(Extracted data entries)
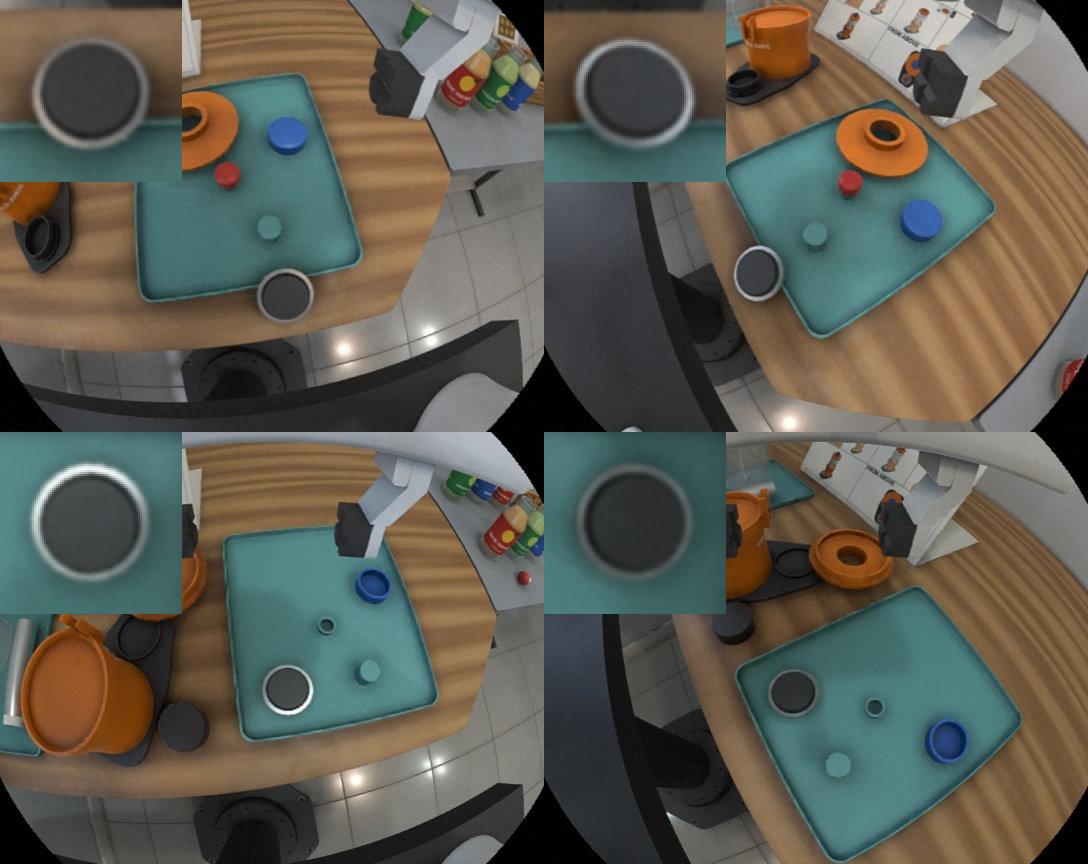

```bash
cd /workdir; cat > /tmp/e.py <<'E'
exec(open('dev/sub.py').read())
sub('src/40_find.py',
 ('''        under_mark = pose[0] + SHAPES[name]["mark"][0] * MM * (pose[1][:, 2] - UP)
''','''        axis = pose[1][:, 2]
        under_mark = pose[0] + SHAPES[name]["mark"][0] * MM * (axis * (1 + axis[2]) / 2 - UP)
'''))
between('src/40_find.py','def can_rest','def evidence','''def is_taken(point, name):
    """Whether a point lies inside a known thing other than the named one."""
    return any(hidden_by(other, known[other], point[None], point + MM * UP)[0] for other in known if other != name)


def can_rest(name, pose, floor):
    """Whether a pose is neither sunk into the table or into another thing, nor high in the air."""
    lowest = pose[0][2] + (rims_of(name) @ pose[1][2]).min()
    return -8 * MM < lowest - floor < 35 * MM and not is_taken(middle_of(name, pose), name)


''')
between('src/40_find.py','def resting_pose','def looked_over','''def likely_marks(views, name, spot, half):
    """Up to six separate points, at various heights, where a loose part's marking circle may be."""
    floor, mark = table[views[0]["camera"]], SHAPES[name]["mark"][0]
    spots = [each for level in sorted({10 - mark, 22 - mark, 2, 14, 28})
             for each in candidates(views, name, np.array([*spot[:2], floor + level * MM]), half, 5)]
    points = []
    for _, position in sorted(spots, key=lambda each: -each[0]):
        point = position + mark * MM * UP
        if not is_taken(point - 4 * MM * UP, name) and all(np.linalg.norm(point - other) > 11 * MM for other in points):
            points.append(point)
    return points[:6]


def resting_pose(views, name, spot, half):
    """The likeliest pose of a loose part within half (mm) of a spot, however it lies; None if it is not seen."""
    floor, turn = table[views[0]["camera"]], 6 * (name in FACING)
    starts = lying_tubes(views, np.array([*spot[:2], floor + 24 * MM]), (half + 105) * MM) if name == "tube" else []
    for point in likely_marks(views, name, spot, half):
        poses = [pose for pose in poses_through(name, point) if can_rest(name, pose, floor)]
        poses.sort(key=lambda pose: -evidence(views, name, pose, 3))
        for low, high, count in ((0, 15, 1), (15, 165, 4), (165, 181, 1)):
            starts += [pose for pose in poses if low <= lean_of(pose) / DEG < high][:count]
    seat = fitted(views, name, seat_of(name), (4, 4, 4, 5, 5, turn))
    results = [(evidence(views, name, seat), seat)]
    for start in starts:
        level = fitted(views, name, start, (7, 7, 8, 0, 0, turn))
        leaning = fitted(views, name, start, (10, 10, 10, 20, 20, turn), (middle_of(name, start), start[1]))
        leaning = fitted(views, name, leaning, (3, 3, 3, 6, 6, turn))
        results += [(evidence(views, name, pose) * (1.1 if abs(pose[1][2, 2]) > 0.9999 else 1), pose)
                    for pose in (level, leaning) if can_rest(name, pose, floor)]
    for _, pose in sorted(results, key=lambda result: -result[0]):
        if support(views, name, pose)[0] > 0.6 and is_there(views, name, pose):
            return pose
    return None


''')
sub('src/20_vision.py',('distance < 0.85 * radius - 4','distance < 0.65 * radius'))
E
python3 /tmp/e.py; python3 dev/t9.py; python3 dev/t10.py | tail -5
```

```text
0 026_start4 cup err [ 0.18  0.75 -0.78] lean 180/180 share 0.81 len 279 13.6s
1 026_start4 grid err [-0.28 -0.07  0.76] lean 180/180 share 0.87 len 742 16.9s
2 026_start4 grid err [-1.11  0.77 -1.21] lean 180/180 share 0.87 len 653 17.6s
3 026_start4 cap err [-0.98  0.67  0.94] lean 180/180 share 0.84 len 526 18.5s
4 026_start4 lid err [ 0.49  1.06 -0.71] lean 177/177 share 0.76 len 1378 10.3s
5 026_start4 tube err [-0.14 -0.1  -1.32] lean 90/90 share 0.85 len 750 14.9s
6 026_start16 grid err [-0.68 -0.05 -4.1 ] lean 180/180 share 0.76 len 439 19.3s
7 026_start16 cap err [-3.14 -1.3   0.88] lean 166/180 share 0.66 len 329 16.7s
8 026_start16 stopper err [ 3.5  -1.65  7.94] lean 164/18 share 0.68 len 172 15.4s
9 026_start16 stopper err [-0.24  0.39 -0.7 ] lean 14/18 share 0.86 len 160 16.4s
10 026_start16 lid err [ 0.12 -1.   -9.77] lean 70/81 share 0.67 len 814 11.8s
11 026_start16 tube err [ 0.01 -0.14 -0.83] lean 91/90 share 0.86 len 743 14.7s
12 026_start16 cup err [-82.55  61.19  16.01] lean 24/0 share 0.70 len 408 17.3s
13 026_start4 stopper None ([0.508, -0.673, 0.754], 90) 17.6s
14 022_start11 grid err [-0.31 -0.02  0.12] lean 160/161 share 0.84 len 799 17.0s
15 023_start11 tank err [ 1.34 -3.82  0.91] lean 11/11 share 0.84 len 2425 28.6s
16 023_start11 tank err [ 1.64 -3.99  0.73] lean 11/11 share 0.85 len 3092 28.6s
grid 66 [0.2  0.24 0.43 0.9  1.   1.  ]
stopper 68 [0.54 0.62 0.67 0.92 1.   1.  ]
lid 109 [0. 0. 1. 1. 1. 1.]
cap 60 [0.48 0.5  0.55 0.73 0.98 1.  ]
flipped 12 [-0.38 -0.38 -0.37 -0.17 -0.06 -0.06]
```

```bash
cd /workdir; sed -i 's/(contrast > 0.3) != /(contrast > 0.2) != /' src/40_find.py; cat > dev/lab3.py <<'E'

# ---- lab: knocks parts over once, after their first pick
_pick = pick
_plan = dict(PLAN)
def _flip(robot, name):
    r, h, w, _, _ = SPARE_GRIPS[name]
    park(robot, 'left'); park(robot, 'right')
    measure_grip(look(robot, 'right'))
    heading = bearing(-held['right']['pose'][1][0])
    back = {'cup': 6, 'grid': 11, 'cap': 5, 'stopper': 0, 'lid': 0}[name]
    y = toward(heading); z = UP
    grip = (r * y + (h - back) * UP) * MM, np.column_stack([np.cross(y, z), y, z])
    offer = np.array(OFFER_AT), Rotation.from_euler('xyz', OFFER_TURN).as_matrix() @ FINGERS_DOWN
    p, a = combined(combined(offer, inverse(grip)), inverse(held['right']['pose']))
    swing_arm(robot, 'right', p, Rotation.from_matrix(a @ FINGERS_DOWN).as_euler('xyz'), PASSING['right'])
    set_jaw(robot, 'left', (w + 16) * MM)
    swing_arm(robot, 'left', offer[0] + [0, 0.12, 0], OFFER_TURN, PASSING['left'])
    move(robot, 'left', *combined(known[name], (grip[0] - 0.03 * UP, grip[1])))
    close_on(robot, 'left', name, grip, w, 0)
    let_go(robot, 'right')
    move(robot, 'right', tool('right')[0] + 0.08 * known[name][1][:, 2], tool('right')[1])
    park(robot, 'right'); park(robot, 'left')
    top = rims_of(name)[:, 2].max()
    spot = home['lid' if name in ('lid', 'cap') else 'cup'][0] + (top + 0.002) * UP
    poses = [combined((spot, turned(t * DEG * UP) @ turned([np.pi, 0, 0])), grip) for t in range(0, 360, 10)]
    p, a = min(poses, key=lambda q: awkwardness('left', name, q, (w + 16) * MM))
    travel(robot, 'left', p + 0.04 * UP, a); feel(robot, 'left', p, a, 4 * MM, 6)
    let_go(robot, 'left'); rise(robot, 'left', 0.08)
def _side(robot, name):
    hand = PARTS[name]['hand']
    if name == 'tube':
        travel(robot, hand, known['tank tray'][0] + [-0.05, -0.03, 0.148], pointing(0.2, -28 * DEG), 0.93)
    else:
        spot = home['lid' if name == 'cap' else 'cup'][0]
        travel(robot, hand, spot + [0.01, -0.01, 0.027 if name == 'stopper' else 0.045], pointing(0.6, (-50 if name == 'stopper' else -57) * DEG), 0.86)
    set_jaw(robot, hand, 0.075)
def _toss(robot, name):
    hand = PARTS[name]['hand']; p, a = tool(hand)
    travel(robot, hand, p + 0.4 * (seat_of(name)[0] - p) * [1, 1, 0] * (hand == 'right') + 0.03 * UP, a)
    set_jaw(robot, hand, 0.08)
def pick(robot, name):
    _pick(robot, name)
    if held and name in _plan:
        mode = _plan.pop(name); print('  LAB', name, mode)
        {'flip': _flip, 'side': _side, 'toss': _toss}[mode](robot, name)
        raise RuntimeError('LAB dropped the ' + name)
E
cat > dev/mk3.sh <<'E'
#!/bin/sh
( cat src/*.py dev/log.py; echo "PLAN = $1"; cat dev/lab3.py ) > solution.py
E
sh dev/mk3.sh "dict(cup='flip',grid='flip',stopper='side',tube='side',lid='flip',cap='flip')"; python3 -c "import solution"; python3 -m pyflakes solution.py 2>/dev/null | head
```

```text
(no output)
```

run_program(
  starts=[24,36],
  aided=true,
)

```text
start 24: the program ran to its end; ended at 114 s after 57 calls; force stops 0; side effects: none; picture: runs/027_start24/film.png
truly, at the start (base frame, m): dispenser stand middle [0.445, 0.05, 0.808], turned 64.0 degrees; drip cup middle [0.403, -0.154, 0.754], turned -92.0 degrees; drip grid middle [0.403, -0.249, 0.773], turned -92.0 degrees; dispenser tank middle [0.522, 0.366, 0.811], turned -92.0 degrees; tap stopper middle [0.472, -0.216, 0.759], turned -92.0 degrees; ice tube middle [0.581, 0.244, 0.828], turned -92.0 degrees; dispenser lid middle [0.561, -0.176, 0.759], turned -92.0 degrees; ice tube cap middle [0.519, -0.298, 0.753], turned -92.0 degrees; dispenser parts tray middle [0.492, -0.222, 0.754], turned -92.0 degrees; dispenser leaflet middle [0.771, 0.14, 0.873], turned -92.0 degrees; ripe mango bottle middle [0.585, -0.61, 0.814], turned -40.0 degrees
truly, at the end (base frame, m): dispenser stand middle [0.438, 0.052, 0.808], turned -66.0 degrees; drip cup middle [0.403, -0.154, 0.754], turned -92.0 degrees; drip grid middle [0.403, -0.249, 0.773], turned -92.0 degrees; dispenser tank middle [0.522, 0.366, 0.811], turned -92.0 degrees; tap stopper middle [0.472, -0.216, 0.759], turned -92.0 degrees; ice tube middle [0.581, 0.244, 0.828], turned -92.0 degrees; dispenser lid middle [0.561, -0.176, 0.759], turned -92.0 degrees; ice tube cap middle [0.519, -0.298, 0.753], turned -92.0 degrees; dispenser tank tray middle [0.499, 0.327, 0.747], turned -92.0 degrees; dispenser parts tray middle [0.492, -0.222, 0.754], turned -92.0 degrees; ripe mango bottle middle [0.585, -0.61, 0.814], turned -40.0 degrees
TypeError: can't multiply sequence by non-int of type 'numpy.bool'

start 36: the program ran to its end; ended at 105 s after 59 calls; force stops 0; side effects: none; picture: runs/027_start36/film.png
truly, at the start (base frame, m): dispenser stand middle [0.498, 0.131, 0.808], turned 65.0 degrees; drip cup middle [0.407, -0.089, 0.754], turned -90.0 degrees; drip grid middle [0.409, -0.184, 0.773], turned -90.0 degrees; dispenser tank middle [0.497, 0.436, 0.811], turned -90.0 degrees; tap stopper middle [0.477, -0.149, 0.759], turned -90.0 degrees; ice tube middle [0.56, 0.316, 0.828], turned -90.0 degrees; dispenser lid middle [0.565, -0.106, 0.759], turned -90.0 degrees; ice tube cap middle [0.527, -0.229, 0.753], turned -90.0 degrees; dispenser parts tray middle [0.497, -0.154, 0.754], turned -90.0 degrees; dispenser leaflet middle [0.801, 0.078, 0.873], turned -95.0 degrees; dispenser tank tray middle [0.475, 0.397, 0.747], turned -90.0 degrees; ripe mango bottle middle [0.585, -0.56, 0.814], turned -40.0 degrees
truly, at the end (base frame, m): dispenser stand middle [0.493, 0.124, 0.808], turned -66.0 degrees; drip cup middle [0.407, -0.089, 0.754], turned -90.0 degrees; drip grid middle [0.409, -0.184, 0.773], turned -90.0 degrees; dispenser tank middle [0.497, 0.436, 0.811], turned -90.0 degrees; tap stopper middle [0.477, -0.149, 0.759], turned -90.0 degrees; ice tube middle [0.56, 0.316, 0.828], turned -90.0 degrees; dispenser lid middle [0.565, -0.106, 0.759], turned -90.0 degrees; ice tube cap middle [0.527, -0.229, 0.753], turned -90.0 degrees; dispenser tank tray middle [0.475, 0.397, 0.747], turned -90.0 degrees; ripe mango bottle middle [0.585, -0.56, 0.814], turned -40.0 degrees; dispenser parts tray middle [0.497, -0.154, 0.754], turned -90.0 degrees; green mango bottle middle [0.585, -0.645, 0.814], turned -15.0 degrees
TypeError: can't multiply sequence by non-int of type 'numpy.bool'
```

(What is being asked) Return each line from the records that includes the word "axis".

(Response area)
''','''        axis = pose[1][:, 2]
        under_mark = pose[0] + SHAPES[name]["mark"][0] * MM * (axis * (1 + axis[2]) / 2 - UP)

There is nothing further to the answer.